Political party conventions—once a luxurious event in Malawi’s nascent democracy—has recently gained number one spot in Malawi politics, thanks to Peoples Party (PP). Today, citeris paribus, we can add to PP such other political parties as Democratic Progressive Party (DPP) and Malawi Congress Party (MCP) if their public pronouncements in the recent past are anything to go by.
Such events, as is perhaps normal of a political party events, are not without a fair share of intrigues; the UDF’s Muluzi-Chilumpha molestation of democracy, remember?; the PP’s Joyce Banda botching of multipartysm, this one should be vivid given its recency, uhh!; and now the forthcoming DPP’s Mutharika-Chimunthu mad politicking, ooh No, experimentation of democracy on the 17th of April, 2013.
Political and social commentators, academicians, and keen followers of Malawi politics would most likely agree with this author that one thing is clear from political party conventions—power of money.

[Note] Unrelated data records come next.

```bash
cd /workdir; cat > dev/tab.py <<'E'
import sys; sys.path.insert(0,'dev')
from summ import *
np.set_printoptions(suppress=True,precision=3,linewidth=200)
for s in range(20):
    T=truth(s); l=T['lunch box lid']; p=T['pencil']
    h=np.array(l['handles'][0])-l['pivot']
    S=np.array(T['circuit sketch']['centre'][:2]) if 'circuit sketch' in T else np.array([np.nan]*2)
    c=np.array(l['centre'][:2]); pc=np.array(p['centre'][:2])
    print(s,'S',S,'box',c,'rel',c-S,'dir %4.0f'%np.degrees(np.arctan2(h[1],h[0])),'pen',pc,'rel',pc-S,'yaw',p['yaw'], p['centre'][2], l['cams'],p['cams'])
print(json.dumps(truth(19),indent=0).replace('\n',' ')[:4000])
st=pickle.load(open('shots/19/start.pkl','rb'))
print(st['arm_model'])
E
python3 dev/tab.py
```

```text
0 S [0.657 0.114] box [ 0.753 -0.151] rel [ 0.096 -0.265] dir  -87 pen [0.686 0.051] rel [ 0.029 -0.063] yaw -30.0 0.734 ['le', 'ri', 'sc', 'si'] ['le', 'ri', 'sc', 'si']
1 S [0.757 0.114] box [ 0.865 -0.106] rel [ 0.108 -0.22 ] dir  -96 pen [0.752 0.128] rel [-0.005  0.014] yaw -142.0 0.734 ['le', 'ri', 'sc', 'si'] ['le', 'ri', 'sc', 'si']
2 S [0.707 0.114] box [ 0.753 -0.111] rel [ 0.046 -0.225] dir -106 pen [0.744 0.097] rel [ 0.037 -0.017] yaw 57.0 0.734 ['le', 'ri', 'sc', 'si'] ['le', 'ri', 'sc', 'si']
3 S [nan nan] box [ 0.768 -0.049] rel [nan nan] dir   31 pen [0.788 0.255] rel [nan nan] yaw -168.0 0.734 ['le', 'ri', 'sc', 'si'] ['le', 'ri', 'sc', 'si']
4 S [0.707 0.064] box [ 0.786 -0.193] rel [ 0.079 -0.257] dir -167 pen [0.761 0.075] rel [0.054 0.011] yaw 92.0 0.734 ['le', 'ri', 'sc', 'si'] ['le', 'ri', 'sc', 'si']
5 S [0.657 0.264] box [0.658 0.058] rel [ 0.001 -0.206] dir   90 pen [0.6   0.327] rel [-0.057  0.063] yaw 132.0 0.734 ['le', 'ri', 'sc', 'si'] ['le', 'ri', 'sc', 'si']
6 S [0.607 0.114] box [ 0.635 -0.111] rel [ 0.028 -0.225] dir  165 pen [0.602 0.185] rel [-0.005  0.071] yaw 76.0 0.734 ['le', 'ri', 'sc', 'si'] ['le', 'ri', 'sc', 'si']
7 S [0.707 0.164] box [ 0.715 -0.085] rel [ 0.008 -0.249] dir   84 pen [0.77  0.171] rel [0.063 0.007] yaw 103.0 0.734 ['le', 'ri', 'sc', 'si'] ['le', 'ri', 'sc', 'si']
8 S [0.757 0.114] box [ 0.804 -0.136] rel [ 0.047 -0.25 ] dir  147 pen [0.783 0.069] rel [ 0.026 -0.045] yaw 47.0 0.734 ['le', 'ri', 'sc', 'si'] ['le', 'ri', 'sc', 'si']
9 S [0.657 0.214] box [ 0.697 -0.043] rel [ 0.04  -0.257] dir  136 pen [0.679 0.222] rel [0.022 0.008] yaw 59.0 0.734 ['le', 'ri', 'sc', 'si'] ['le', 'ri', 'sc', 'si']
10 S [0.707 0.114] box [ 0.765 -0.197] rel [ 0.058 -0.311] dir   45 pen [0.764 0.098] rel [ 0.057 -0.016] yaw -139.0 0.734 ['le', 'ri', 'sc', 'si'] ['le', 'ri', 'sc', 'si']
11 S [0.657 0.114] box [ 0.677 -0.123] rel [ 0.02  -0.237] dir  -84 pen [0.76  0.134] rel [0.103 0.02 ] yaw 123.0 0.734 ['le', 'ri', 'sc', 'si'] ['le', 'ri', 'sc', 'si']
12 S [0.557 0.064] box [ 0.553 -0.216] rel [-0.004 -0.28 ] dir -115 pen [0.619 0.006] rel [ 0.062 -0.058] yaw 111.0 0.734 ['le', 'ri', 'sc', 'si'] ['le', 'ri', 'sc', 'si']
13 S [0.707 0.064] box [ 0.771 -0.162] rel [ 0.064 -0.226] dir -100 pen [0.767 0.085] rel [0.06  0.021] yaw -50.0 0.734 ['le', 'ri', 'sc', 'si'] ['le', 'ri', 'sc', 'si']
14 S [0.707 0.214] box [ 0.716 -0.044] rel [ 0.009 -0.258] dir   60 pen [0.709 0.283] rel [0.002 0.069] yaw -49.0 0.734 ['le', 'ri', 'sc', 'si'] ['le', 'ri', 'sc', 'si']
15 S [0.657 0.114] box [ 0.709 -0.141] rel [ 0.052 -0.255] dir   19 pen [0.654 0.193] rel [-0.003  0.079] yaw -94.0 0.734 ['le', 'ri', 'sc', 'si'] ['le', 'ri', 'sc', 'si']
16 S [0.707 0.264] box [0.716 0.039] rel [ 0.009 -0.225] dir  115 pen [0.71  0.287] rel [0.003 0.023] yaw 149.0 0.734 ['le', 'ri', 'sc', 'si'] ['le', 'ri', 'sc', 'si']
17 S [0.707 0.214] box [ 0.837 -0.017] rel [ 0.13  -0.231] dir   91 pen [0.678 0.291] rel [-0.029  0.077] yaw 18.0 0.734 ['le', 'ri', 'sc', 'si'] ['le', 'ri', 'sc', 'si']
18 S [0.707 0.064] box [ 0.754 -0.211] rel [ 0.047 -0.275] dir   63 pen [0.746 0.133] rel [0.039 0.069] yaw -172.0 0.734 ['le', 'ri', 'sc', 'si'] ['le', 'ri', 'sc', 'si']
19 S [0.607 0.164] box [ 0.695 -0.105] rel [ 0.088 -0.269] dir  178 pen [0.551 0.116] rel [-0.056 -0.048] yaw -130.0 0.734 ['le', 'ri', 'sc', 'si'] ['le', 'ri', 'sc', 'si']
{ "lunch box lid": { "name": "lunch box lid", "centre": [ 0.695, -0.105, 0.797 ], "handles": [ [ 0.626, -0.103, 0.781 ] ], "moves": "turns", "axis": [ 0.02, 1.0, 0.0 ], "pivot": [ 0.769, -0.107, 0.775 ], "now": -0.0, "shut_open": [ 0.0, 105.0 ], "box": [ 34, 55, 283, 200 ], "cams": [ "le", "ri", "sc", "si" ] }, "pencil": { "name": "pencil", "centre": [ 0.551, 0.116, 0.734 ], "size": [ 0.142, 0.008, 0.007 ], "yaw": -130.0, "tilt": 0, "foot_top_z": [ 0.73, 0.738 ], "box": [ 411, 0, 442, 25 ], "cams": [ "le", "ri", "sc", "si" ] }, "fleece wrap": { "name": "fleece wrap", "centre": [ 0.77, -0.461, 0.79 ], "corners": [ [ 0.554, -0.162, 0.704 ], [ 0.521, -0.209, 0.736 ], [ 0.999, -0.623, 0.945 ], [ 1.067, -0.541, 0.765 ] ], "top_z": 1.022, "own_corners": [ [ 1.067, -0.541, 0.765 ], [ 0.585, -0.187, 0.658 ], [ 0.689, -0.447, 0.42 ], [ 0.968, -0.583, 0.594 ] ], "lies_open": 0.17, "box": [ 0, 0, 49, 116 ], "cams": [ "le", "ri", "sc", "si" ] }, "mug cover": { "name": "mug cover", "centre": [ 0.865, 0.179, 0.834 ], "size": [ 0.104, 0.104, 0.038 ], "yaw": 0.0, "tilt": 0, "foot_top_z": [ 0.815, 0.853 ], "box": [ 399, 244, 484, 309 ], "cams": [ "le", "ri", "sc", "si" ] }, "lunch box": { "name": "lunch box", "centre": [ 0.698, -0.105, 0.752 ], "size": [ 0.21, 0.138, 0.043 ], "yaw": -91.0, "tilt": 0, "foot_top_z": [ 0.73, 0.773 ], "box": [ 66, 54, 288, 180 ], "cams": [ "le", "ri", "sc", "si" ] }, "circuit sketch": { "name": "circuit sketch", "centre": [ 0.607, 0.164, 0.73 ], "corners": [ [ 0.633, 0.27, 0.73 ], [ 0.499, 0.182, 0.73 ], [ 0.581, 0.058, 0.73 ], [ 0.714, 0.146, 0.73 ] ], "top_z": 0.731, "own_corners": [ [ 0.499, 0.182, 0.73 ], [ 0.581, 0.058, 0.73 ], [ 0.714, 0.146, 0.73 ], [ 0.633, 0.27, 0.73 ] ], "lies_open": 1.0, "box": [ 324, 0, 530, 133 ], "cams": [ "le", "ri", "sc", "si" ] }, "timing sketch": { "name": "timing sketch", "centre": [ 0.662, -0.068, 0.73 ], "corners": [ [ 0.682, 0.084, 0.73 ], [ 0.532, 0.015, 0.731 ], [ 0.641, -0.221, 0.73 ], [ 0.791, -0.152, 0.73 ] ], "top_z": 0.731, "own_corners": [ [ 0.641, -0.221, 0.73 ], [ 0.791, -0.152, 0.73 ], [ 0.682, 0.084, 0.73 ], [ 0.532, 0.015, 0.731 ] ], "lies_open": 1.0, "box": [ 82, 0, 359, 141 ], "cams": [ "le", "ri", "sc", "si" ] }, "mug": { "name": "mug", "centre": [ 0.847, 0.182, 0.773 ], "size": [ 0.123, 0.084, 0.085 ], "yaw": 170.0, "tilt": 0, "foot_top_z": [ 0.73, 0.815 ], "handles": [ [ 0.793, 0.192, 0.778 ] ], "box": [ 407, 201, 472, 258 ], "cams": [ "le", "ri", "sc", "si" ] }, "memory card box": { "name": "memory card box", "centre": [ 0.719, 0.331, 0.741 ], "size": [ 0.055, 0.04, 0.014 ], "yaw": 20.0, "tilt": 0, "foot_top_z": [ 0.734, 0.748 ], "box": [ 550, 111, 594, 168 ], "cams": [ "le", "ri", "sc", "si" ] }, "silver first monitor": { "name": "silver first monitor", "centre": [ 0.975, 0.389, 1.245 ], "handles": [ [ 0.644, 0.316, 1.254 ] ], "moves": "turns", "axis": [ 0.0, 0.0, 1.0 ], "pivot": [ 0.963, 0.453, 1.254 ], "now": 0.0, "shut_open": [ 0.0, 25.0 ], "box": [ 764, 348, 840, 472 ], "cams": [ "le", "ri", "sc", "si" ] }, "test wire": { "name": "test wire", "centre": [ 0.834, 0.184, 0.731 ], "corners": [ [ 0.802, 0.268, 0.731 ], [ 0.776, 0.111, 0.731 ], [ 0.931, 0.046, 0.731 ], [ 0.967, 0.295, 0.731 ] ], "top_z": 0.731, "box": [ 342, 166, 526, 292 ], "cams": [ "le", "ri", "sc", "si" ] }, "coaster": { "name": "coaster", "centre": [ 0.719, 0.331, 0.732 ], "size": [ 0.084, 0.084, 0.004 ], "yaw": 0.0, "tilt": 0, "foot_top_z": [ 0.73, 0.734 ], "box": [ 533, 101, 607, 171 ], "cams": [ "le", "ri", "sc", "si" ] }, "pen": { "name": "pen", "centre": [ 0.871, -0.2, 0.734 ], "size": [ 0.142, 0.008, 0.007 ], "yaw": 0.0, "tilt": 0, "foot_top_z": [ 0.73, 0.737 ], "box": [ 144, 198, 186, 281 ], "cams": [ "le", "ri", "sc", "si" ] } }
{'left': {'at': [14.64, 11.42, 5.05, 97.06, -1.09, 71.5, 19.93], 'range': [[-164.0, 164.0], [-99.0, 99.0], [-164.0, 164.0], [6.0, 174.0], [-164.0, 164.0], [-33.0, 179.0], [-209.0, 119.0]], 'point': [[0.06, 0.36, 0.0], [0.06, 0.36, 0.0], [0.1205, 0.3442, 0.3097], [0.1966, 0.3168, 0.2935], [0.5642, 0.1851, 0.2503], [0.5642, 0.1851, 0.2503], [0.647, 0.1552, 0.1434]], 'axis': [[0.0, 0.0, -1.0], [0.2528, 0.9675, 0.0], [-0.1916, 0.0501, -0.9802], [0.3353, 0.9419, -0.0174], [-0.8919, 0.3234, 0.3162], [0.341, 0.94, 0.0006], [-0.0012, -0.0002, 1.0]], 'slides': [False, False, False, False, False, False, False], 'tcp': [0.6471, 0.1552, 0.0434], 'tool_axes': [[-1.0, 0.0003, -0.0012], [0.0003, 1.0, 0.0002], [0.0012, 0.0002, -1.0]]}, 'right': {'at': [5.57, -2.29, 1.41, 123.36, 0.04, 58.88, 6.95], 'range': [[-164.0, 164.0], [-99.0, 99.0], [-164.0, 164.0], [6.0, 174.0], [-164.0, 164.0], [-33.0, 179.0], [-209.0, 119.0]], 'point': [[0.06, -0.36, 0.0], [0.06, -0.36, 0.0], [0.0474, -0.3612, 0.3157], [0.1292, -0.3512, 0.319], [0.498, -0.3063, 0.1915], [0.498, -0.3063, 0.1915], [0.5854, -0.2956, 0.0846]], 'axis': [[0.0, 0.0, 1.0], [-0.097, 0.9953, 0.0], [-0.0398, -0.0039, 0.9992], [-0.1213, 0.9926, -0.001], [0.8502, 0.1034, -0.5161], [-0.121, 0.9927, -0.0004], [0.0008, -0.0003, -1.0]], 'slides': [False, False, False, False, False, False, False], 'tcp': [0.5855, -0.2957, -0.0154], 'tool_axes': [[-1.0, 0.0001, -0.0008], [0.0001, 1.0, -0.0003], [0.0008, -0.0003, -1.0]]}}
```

Perhaps those of the contrary opinion would argue, however opinionated their argument may be, that such is an eternal reality of politics, or most realistically, life in its entirety. Accepted, it is however still senseless to assume that dictates of corrupting power of money has insurmountable influence towards peoples’ choices where such people are empowered educationally, politically, and socio-economically.
But yet, sadly of course, that seems to be the order of the day in politics elsewhere in the world. And locally, my-vote-is-for-moneyed-candidate mentality has reached crisis levels with those financially-gifted almost always winning not due to articulation of facts but dangling of carrots in the name of coffins and handouts.
It is when you factor in the above that you know, almost with ultimate certainty, that given contestants A and B, A is nine out of ten likely to carry the day because of ‘charitable’ donations to party loyalists and/or delegates.
One does not need to be TB Joshua to prophesy the results in a political party event; all one needs is to analyze the money-thing in candidates. Predictably, that is why the majority saw Bakili Muluzi winning to Cassim Chilumpha. Similarly, it was not news when the sole contender in the PP convention dramatically chickened out of the contest and president Joyce Banda won (got rubber-stamped?) as PP’s presidential torchbearer. And the DPP convention is no exception to this arrangement, nor will the MCP.
Cut loose, even a standard one pupil would know that chances are ninety-nine percent in favour of Peter Mutharika in the 17th April DPP convention.
The ‘because’ of young Mutharika winning is just clear—power of money. For doubting Thomases, probably the recent media reports of some DPP governors giving their support to Peter Mutharika prior to the convention will do. If, and this is only ‘if’, the calm Chimunthu Banda had money and that he too had dangled that-which-has-governors-pledging-allegiance to some notable and influential kingmakers, perhaps then we would have expected an unpredictable outcomes from the DPP convention. But alas, that is not it.
As for the MCP, John Tembo, despite his aging body and political ideologies, would most likely emerge the winner to his contender, be him the media politician Chris Daza or whoever else.
It is at this point that it becomes clear that Malawian politics, unlike in advanced democracies, politics of names, carrots, and emotionally-charged diatribes is likely to make one a ruler than politics of issues, vision, and measured discourse. Money, in Malawi politics, is the iron fist to hardknocking political opponents, both within and outside political parties.
Regrettably, this political degeneration has found a warm welcome in university corridors where instead of being champions of modern participative and issue-based democracy students have tended to sacrifice their reasoning ingenuity at the altar of masochism and political opportunism.
Consequently, university students have ceased to be the beacon of democratic progress and progressive thinking but puppets of sadists and destroyers of past political gains.
nd added to this, the local masses have quietly accepted politics of handouts so much so that the names that ring in their ears are of only those that game them the miserable vote-for-me gift.
Guided by the foregoing and mindful of uncivilized nature of politics, the author hastens to state that in the forthcoming DPP convention, Chimunthu Banda, the contender in the tough race for the party’s highest position against Peter Mutharika, will most certainly fall a tough fall, just like then UDF’s Cassim Chilumpha before him and MCP’s Chris Daza after him. And that the author bets.
You may be asking, “Why would that be so?” And those in the know would respond, “…because the guys did/do not have money to dangle or a selling name to display”. Chimunthu will lose not that he does not have issues, though it is doubtful he has any, but because he has no money.